User Context

Works with:

If your application serves different content depending on the user’s group or context (guest, editor, admin), you can cache that content per user context. Each user context (group) gets its own unique hash, which is then used to vary content on. The event listener responds to hash requests and sets the Vary header. This way, you can differentiate your content between user groups while not having to store caches for each individual user.

Note

Please read the User Context chapter in the FOSHttpCache documentation before continuing.

How It Works

These five steps resemble the Overview in the FOSHttpCache documentation.

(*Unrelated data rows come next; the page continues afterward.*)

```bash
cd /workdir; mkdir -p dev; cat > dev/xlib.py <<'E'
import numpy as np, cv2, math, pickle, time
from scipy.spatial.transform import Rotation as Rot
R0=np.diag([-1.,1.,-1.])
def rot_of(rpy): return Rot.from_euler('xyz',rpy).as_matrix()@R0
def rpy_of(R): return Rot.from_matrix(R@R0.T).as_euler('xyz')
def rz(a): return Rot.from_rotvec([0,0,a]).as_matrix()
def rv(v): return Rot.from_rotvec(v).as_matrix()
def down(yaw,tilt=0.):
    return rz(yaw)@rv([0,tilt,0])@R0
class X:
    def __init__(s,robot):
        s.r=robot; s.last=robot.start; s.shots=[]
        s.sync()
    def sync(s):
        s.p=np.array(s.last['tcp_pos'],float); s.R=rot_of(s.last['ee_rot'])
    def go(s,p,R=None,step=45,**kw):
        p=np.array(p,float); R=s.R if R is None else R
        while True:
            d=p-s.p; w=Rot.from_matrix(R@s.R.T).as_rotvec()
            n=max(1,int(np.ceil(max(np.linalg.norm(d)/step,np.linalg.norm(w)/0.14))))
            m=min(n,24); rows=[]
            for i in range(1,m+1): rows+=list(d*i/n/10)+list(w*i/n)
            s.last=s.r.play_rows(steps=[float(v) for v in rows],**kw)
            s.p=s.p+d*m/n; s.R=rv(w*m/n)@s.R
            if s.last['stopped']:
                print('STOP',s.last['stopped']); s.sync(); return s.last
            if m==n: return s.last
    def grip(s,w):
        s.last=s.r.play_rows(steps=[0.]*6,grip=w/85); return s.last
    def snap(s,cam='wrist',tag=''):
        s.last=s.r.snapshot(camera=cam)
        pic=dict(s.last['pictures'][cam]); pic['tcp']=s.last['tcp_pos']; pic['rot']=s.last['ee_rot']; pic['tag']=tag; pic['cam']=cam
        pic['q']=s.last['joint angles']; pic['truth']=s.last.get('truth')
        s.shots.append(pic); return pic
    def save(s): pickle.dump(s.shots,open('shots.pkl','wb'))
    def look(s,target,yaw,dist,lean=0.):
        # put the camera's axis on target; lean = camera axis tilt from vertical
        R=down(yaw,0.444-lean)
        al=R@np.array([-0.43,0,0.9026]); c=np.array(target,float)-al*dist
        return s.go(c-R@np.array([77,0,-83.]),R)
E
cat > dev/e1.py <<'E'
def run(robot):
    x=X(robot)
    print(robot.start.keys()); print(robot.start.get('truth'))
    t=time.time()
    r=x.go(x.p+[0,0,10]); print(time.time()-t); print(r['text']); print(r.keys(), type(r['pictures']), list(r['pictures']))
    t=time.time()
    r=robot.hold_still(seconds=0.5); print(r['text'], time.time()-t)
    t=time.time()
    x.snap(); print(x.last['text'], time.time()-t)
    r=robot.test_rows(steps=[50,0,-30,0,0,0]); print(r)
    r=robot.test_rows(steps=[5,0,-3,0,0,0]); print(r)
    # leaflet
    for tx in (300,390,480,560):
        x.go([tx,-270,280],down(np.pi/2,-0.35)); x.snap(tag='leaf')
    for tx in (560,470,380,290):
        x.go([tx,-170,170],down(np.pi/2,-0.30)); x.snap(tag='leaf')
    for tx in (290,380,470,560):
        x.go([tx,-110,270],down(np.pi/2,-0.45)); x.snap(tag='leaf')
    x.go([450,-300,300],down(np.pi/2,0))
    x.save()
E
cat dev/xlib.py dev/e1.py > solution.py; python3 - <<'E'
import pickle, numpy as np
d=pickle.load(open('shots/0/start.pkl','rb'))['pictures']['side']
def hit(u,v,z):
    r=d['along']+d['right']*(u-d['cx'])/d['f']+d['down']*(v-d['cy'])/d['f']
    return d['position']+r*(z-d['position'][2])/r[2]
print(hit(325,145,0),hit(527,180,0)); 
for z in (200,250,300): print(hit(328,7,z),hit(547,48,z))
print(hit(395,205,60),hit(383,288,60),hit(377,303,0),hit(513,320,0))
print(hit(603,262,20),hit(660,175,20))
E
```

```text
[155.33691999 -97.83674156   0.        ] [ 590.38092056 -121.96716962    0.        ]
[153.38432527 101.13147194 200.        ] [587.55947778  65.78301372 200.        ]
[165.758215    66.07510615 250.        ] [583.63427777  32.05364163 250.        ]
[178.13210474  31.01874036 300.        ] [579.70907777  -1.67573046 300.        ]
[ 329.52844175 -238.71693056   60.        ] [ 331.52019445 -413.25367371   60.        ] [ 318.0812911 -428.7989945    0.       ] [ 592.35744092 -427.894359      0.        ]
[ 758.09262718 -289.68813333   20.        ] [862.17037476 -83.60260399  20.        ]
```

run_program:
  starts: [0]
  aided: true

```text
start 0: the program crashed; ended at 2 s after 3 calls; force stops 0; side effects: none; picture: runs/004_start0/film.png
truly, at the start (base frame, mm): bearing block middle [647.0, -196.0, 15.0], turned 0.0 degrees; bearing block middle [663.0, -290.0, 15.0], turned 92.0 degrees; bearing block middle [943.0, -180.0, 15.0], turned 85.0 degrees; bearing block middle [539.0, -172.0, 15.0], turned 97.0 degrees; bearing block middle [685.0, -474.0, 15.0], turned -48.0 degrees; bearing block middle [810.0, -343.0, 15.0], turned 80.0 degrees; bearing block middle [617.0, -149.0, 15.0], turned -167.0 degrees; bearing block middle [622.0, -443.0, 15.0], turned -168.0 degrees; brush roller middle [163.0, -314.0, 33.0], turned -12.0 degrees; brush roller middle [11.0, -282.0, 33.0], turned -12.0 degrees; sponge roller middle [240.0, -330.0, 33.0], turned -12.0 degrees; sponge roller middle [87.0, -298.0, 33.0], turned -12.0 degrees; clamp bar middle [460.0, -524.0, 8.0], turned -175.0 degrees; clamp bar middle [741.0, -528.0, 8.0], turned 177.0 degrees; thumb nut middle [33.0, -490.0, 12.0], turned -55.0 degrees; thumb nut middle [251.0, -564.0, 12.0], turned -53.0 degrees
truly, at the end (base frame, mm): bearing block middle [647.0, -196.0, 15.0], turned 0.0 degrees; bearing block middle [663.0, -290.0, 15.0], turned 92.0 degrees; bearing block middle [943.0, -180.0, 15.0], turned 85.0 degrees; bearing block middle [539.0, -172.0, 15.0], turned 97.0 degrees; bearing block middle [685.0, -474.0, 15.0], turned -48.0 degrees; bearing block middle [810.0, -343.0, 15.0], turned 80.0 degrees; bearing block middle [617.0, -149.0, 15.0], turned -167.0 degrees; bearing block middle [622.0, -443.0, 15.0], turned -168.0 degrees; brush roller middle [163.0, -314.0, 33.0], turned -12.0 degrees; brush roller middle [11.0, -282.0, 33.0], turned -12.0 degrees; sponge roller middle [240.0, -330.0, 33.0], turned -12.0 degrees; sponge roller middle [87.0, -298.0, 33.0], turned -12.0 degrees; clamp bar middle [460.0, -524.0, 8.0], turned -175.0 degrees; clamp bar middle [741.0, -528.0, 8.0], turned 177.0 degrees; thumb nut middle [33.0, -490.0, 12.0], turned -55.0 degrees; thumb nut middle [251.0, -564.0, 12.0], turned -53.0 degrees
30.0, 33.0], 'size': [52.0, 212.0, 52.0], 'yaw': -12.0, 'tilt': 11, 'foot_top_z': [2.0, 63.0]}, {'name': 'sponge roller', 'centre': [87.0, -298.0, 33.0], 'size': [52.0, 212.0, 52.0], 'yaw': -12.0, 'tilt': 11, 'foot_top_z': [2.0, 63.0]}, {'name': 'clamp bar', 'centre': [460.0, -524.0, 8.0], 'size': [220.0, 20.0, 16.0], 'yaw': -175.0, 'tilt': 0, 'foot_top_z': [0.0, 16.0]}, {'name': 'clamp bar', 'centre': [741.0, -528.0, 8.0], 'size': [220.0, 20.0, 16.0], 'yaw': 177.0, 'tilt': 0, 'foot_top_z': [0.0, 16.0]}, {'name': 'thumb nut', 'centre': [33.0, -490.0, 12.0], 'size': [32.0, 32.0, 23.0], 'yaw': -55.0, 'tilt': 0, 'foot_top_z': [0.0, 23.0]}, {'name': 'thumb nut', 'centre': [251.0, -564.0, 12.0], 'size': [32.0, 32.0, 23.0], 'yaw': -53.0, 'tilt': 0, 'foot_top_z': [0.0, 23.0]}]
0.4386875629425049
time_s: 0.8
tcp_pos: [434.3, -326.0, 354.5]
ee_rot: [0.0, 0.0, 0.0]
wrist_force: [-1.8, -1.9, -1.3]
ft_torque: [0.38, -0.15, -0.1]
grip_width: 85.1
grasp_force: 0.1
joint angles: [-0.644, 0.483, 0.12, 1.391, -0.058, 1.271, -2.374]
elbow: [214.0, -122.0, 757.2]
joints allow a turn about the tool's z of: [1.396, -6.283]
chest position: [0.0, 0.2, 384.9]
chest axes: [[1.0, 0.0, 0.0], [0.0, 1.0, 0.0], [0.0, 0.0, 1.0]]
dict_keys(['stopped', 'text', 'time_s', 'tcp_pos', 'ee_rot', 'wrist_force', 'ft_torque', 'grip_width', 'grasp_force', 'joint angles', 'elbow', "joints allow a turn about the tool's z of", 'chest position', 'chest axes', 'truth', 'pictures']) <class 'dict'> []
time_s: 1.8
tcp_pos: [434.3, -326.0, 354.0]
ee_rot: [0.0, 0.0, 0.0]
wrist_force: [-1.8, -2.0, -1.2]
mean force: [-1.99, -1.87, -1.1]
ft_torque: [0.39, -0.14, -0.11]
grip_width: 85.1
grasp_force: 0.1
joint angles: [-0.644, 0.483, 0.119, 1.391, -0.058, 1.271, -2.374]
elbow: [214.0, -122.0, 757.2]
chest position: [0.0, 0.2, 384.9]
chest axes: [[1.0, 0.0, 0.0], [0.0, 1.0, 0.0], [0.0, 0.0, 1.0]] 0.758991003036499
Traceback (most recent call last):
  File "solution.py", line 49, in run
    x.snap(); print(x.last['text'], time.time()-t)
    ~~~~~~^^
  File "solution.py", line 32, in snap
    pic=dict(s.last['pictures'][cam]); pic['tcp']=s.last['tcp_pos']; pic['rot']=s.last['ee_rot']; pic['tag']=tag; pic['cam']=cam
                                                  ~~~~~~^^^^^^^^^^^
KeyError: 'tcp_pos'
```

  1. A client requests /foo.
  2. The proxy server receives the request and holds it. It first sends a hash request to the context hash route.
  3. The application receives the hash request. An event listener (UserContextListener) aborts the request immediately after the Symfony firewall was applied. The application calculates the hash (HashGenerator) and then sends a response with the hash in a custom header (X-User-Context-Hash by default).
  4. The caching proxy receives the hash response, copies the hash header to the client’s original request for /foo and restarts that request.
  5. If the response to /foo should differ per user context, the application sets a Vary: X-User-Context-Hash header. The appropriate user context dependent representation of /foo will then be returned to the client.

Note

In other words we execute a preflight request here. A preflight request is a request that is sent prior to the real request. See for example how CORS requests work. The result of the preflight request is the X-User-Context-Hash header that is added to the real request.

This concept can be generalized to handle more than the user context scenario. The terminal42/header-replay-bundle builds on top of the FOSHttpCacheBundle to add support for more complicated use cases. Have a look at the HeaderReplayBundle documentation if the user context is not flexible enough for your needs.

Configuration

First configure your caching proxy. Then configure Symfony for handling hash lookups. The minimal steps are described below, see the reference for more details.

You need to configure a route for the context hash. It does not specify any controller, as the request listener will abort the request right after the firewall has been applied, but the route definition must exist. Use the same path as you specified in the caching proxy and make sure that this path is allowed for anonymous users and covered by your firewall configuration:

# app/config/routing.yml
user_context_hash:
    path: /_fos_user_context_hash

If your access rules limit the whole site to logged in users, make sure to handle the user context URL like the login page:

# app/config/security.yml
access_control:
    - { path: ^/login, roles: IS_AUTHENTICATED_ANONYMOUSLY }
    - { path: ^/_fos_user_context_hash, roles: [IS_AUTHENTICATED_ANONYMOUSLY] }
    - { path: ^/, roles: ROLE_USER }

Finally, enable the listener with the default settings:

# app/config/config.yml
fos_http_cache:
    user_context:
        enabled: true

Warning

If your site is using flash messages to display information to users after redirects, you need to configure the flash message listener to avoid mixing up messages between your users.

Note

When using the FOSRestBundle format_listener configuration on all paths of your site, the hash lookup will fail with “406 Not Acceptable - No matching accepted Response format could be determined”. To avoid this problem, you need to add a rule to the format listener configuration:

- { path: '^/_fos_user_context_hash', stop: true }

Generating Hashes

When a context hash request is received, the HashGenerator is used to build the context information. The generator does so by calling on one or more context providers.

The bundle includes a simple role_provider that determines the hash from the user’s roles. To enable it:

# app/config/config.yml
fos_http_cache:
    user_context:
        role_provider: true

Alternatively, you can create a custom context provider.

Caching Hash Responses

To improve User Context Caching performance, you should cache the hash responses. You can do so by configuring hash_cache_ttl.